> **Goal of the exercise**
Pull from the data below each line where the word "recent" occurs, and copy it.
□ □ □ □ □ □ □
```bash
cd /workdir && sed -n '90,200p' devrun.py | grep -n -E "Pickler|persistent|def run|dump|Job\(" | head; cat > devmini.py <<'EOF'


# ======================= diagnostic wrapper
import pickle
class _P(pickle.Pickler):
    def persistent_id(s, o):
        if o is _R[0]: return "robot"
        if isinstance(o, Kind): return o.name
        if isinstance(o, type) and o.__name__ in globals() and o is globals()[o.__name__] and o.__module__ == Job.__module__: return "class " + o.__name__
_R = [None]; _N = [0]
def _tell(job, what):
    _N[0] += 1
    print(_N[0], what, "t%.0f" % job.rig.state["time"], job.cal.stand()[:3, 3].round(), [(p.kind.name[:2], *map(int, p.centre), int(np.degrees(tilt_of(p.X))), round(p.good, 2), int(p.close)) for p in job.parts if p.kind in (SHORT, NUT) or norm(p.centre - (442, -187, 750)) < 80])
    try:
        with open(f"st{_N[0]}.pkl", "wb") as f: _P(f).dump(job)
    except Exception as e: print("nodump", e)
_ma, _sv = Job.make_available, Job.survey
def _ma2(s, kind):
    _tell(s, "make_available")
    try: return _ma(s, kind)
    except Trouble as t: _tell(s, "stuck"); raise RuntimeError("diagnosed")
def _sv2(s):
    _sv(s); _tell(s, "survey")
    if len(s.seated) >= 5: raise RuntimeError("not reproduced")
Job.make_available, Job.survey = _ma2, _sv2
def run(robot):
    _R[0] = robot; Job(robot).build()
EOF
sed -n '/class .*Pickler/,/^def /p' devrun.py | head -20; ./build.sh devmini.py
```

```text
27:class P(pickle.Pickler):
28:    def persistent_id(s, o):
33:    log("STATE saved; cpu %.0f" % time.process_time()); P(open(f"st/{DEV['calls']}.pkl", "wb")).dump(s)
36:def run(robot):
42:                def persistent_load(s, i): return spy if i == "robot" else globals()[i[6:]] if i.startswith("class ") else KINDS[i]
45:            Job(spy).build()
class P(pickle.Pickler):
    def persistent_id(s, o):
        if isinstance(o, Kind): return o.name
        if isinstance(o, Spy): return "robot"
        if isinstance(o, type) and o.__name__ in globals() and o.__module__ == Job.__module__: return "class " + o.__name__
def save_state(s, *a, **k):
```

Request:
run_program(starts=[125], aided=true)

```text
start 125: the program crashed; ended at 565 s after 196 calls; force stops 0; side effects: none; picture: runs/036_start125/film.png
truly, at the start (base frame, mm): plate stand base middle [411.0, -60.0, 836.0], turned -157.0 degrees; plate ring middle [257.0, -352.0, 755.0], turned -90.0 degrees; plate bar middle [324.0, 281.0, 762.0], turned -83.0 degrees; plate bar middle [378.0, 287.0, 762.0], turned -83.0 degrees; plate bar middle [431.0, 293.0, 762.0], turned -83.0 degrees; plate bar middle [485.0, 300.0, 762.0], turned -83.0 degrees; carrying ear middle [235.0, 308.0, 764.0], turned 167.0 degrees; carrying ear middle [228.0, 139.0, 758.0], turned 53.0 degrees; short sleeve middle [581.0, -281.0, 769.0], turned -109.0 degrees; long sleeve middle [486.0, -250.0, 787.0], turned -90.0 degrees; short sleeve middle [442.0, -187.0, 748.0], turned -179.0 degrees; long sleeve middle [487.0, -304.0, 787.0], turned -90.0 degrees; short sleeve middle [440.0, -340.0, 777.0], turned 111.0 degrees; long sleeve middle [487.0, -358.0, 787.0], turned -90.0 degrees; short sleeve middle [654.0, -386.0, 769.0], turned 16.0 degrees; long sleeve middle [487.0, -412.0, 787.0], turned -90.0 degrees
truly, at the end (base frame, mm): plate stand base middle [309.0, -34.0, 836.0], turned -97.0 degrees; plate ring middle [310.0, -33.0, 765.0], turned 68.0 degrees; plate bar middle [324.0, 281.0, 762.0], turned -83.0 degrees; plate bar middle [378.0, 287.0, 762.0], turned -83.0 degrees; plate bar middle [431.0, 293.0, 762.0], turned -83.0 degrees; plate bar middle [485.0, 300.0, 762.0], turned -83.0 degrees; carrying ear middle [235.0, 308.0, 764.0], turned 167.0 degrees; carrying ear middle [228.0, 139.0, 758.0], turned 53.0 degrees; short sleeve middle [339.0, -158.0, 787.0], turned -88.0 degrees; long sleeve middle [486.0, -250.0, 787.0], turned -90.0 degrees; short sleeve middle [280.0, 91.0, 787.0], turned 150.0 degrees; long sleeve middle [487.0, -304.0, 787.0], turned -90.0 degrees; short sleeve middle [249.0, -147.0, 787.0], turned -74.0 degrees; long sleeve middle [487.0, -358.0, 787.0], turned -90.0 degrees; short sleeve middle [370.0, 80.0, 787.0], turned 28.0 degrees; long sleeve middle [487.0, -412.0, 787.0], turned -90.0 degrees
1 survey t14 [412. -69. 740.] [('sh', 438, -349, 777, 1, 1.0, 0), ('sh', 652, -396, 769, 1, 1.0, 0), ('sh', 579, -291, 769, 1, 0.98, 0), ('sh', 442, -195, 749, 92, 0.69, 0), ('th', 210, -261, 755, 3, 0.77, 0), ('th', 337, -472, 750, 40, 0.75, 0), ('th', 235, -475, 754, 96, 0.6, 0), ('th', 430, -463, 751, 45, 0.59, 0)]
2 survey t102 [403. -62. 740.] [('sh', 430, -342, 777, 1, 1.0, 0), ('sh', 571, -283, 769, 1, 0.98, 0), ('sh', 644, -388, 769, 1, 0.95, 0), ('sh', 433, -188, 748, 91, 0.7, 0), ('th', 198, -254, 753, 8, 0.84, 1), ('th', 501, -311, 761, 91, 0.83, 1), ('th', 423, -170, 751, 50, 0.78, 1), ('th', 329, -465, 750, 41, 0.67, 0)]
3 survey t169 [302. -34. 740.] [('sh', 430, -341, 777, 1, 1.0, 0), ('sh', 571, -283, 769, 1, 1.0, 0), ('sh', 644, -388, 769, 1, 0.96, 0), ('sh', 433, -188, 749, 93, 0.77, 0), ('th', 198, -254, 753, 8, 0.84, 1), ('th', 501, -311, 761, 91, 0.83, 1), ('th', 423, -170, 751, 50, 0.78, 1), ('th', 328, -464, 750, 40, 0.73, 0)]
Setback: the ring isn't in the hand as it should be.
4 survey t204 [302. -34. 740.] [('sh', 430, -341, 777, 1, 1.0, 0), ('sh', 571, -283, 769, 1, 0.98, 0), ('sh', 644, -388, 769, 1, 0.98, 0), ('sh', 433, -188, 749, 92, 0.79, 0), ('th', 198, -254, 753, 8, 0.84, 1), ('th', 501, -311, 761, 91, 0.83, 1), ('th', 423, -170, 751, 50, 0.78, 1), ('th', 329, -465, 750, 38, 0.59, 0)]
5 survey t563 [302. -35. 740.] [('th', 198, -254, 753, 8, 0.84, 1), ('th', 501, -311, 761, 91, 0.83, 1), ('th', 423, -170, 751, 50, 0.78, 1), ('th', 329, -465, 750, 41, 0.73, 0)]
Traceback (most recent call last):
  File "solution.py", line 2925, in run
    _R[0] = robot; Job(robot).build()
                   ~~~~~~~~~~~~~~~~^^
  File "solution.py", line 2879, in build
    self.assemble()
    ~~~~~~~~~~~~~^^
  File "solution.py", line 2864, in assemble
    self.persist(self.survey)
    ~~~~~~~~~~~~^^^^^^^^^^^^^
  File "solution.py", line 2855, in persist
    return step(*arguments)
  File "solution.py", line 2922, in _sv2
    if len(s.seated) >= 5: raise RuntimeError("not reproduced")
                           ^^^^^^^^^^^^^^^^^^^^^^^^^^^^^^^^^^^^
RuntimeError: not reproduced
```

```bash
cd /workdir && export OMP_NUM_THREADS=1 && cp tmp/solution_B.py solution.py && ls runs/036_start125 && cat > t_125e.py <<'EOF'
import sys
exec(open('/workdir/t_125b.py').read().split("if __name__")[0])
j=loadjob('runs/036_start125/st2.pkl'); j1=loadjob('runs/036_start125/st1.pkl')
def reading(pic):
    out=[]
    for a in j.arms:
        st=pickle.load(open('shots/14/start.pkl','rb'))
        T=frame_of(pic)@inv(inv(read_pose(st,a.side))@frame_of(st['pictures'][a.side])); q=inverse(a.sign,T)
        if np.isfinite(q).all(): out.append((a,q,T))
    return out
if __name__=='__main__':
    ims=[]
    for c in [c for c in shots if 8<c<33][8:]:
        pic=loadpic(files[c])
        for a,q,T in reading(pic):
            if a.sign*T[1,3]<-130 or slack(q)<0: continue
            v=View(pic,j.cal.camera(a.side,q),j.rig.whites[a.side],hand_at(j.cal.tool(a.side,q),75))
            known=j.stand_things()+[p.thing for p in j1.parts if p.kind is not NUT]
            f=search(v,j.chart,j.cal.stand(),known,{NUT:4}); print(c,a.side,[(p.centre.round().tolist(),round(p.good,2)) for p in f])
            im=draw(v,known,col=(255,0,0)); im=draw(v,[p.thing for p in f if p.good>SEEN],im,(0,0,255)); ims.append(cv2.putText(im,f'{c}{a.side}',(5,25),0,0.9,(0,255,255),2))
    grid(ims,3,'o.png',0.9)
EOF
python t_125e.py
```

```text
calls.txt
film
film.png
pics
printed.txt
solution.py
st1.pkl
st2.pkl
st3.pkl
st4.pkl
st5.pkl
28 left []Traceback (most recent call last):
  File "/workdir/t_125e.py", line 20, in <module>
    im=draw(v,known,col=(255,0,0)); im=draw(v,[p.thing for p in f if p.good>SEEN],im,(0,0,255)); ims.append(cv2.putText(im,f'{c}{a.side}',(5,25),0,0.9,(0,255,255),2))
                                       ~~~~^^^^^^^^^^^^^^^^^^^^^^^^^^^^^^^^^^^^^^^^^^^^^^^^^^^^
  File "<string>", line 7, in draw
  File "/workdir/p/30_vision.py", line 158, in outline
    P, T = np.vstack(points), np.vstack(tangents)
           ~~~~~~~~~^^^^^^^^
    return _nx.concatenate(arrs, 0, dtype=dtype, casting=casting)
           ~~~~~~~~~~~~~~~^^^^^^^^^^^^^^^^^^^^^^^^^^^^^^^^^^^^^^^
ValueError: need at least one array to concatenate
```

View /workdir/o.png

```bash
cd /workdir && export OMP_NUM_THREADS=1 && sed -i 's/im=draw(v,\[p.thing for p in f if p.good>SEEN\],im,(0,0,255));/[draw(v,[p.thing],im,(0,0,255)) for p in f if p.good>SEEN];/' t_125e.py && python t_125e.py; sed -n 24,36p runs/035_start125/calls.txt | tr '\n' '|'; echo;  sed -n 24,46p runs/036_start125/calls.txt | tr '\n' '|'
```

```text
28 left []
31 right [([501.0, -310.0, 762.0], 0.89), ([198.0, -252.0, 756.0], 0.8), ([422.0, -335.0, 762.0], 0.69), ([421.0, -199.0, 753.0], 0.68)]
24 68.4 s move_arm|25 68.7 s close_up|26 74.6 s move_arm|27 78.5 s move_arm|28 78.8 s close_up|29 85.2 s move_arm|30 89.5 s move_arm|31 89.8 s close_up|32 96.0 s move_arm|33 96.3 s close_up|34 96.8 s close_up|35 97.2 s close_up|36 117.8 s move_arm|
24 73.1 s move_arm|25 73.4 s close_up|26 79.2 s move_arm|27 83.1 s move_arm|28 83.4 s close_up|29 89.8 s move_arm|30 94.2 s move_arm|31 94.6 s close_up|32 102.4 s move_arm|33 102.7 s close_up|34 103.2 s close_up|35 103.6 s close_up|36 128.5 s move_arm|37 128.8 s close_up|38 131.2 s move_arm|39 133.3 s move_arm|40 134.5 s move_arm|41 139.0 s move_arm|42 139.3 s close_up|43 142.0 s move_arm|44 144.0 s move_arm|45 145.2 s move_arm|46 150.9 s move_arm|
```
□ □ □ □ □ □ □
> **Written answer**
Traceback (most recent call last):
28 left []Traceback (most recent call last):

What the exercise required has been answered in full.